The Lorain County News reported in early 1866 that “a movement is on foot to thoroughly repair the Congregational Church in this place, which has been long needed. The township trustees are repairing, fitting up and thoroughly painting the Town Hall, which will do away with the necessity of using the church for everything, as for some time past” (3-28-1866, pg. 3). By the end of the year, the church had “received a coat of paint on the outside, which adds greatly to its appearance. The thorough repairing lately given it makes it a very pleasant place of worship.” At the same time, “a fine stone walk, and…lamp post” were installed in front of the Town Hall (12-19-1866, pg. 3). It seems that in 1866, the term ‘Town Hall’ referred to the Old Free Church and the Congregational Church was then the Old White Church. In 1892, Barton wrote that the Free Church building “is now used by Christie & Bennett as a wagon shop” (pg. 25). Ten years later, the Enterprise reported that “the old wagon shop that fronts the railroad tracks south of West Main street and now occupied by Mr. Harry Bennett, was once the Congregational church of this place” (8-6-1902, pg. 1). Its ultimate fate is not known.

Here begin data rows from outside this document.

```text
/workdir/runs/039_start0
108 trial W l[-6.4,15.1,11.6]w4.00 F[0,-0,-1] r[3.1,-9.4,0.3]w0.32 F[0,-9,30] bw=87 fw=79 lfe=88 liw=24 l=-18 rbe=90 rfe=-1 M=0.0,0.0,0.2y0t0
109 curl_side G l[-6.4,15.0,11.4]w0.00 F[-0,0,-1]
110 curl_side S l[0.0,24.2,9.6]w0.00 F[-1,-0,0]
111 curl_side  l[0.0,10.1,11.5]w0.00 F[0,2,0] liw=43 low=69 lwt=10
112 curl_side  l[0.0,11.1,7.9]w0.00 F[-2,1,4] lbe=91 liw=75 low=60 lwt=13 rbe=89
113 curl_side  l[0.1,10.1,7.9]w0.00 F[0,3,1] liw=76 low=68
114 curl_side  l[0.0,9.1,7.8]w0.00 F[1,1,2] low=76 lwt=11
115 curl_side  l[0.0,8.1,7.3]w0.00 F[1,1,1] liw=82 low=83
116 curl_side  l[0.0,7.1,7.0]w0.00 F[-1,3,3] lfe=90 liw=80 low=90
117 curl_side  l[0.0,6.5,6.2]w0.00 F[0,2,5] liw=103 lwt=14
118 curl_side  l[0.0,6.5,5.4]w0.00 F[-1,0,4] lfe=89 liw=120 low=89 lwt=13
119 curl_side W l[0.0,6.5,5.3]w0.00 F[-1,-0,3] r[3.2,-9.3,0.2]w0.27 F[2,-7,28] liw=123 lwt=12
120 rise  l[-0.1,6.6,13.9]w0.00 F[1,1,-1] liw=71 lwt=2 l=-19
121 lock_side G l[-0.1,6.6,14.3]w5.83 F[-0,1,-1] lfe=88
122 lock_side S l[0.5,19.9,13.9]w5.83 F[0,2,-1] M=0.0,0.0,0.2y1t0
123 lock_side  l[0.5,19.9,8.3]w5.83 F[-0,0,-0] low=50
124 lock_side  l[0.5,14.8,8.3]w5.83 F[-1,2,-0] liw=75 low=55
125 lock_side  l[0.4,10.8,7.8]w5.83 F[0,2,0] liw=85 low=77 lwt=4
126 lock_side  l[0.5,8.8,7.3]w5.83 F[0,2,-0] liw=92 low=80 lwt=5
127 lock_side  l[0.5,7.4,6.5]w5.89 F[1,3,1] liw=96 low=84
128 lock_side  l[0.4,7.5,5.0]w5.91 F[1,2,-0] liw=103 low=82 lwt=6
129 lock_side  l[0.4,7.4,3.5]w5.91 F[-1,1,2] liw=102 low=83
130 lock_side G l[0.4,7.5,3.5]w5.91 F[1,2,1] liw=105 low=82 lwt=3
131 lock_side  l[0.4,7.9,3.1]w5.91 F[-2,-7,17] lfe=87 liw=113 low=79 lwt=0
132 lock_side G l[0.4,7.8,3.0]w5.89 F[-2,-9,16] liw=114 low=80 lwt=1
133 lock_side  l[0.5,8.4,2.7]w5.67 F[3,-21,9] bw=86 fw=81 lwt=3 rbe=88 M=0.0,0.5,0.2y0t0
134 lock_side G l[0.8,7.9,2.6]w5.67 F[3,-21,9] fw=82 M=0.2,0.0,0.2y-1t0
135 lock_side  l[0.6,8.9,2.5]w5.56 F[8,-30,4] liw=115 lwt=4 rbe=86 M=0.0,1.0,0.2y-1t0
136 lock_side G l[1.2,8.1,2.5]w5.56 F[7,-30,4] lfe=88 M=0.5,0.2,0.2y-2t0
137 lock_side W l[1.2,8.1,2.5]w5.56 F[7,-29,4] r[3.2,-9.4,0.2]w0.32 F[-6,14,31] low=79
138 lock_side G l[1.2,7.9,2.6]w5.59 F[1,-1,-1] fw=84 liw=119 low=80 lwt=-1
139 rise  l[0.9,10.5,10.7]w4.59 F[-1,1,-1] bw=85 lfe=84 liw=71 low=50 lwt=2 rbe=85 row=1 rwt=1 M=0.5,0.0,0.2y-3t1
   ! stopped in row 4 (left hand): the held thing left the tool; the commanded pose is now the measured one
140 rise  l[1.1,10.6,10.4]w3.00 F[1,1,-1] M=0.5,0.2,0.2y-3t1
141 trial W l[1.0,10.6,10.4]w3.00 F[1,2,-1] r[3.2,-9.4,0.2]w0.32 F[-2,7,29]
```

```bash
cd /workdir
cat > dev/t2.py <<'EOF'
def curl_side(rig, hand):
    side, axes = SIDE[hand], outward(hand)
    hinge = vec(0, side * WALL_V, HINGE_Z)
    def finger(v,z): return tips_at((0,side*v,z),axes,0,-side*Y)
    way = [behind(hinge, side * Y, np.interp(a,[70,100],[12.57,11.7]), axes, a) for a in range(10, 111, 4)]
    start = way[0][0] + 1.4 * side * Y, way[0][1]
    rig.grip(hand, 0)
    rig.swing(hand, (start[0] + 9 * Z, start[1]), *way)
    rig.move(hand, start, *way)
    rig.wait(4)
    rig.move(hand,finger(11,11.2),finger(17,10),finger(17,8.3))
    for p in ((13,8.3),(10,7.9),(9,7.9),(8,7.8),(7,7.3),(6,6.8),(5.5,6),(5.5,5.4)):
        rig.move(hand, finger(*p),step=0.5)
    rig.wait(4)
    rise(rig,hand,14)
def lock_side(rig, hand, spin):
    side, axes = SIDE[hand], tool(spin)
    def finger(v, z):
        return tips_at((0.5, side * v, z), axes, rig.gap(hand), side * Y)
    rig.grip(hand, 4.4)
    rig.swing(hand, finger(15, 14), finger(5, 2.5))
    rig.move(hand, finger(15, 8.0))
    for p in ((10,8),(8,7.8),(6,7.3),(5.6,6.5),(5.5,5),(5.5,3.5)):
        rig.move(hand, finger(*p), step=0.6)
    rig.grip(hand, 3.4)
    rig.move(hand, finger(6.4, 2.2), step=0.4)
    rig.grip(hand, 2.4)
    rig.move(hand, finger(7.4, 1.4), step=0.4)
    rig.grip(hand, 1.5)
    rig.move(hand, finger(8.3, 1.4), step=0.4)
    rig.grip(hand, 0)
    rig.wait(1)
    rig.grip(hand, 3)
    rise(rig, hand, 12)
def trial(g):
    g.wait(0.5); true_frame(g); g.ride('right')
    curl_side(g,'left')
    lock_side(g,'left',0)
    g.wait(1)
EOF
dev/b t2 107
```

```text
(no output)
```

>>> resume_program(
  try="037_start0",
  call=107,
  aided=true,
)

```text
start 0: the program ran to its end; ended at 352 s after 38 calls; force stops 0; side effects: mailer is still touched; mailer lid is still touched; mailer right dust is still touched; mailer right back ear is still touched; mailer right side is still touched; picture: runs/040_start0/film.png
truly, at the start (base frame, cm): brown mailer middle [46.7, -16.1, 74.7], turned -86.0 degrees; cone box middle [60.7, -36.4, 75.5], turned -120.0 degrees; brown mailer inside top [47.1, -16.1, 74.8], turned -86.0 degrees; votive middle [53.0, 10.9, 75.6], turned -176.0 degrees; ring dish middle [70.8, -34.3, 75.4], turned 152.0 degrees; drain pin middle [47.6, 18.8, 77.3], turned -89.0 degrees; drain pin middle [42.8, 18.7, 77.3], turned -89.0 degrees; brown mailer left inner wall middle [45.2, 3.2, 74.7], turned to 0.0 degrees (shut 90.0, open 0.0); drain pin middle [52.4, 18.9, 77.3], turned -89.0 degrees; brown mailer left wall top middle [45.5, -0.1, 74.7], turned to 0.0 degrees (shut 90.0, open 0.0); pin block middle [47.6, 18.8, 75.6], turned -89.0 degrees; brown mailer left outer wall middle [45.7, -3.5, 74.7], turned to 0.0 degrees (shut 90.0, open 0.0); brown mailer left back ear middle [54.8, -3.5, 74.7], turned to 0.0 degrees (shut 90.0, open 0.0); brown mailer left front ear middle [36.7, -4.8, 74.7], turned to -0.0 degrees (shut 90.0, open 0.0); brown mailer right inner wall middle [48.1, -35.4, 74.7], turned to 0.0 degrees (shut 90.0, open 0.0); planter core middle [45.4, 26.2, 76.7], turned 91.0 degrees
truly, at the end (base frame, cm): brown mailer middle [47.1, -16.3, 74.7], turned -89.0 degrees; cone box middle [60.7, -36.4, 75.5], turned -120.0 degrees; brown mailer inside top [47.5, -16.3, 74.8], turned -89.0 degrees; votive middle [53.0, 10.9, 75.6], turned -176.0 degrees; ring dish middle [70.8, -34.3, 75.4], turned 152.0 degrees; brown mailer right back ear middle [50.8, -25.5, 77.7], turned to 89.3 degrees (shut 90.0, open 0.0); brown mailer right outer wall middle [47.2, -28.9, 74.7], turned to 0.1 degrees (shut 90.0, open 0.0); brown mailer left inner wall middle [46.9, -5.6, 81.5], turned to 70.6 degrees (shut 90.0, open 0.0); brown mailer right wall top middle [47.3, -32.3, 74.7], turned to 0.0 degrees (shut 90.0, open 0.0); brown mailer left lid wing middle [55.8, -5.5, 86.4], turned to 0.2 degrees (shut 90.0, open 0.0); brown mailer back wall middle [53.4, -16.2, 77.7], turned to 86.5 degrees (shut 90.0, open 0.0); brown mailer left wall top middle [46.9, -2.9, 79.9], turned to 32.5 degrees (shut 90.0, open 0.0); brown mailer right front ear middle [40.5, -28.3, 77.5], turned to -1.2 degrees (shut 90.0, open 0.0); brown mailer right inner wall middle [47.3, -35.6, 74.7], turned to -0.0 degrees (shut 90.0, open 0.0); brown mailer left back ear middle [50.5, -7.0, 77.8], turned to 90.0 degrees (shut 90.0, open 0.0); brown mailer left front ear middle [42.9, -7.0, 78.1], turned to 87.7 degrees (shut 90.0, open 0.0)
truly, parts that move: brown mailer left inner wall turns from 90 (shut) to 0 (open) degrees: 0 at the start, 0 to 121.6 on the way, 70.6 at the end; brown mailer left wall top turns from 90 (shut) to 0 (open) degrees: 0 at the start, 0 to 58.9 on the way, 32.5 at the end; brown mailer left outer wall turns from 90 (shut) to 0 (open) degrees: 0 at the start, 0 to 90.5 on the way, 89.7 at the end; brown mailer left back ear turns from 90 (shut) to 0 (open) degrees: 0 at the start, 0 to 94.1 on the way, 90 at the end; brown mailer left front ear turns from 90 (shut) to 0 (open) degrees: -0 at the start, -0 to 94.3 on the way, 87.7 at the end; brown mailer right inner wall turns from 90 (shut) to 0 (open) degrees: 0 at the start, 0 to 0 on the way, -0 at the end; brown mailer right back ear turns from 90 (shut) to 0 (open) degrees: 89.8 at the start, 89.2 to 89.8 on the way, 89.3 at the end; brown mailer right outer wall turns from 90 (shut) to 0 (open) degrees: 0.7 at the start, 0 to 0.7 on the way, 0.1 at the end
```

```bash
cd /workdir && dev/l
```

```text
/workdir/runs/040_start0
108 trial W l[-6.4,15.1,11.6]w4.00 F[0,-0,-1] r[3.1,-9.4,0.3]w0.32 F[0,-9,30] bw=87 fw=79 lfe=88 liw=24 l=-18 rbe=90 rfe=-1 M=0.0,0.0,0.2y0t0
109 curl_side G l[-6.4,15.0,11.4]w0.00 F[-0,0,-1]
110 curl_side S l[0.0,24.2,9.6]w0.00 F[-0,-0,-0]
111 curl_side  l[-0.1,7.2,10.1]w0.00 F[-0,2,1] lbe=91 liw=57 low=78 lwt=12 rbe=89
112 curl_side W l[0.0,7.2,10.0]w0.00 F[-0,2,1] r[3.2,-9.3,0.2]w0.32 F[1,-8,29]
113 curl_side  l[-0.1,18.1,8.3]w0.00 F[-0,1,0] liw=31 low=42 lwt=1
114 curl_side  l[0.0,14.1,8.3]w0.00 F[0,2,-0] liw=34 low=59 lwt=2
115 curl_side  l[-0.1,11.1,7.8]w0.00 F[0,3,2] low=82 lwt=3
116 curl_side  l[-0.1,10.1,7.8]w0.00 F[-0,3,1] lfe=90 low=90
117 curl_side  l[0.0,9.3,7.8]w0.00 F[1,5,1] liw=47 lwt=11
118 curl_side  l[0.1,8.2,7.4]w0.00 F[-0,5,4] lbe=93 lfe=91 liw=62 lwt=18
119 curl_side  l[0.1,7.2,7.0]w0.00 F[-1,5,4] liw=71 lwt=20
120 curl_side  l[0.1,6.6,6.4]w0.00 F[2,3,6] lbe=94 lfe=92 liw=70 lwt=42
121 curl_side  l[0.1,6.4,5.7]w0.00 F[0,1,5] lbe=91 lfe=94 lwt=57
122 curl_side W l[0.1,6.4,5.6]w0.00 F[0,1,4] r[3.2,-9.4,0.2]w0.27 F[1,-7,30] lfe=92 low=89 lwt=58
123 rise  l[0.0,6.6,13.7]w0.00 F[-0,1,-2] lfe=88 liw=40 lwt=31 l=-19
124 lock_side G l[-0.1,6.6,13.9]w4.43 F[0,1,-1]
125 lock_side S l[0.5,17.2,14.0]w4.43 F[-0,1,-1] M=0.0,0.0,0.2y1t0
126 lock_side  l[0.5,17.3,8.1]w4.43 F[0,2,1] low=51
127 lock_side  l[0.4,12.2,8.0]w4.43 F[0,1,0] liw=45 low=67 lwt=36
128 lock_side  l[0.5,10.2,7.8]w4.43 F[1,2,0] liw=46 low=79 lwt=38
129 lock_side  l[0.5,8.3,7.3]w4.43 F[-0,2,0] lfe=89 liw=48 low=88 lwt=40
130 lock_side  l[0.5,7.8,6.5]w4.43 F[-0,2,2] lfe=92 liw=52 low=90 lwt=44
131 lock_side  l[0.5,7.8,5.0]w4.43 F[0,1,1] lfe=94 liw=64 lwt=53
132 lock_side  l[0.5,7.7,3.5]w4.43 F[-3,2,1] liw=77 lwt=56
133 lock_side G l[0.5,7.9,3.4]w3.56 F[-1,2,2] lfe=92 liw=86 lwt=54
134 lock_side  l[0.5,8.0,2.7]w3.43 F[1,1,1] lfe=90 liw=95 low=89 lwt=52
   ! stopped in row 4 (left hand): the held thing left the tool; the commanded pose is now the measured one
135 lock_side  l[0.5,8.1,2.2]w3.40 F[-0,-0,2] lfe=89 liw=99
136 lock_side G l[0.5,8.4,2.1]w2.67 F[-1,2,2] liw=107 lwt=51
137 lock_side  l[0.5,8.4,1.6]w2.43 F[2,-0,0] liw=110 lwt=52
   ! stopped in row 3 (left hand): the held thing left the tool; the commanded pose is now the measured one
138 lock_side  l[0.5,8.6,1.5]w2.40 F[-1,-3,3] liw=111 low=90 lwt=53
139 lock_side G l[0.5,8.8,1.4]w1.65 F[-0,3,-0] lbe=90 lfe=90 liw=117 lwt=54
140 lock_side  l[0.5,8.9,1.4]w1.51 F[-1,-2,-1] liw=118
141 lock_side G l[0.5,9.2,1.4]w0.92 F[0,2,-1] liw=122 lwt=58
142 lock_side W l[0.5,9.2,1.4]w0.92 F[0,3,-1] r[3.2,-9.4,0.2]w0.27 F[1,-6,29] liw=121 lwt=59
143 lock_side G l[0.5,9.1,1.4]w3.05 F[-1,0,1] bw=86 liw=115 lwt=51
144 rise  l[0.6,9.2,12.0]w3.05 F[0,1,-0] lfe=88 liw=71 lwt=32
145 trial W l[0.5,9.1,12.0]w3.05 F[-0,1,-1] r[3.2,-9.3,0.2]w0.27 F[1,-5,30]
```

[UPDATE: For March 2017 speculation on the fate of the Old White Church, click here.]
When the theological and political rifts of the war years were healing, the next major difficulty faced by the congregation was overcrowding. The coming of the railroad and the Cheese Boom had increased both the population and the overall wealth of the community in the years since the construction of the two wood-framed sanctuaries. Many of the town’s most prominent businessmen were members of the Congregational faith. When a subscription was raised to erect a magnificent brick church on the corner of South Main and Magyar Streets in January 1878, contributors included Noah Huckins, John Wilbur, John Artz, Sidney Warner, Watson Wean, Timothy Doland, David Wadsworth, Sereno Bacon, Joseph Turley, Albert Couch, and many more. I have written before about Hiram Allyn receiving the construction contract for the project, which totaled some $25,000.

“First Brick Church–Built 1878-1879, Burned 1895.” From “A History of First Congregational United Church of Christ of Wellington, Ohio, 1824-1974,” by the Rev. Ronald Boldman.
The 1879 building, which Barton called “the finest and best arranged church edifice in the county, and outside the large cities, one of the very best in the state” (pg. 25) does indeed sound impressive in the descriptions of the time. Its heating and lighting systems were the latest technologies, and its interior was sumptuous. Sadly, it caught fire and was totally destroyed in February 1895. It was less than two decades old.

Interior view of the 1879 brick Congregational Church, which burned in 1895. Photo 970465 of “Wellington Family Album” Collection, Herrick Memorial Library. Permission to display generously granted by the library.
The present brick church, shown at the top of the post, was constructed on the site of the burned church. G. Frederick Wright’s A Standard History of Lorain County was published in 1916, but he copied so much content directly from The History of Lorain County, Ohio (1879) that he did not even bother to note the destruction of the 1879 church and its later replacement, which occurred almost immediately. The present church was dedicated in September 1896.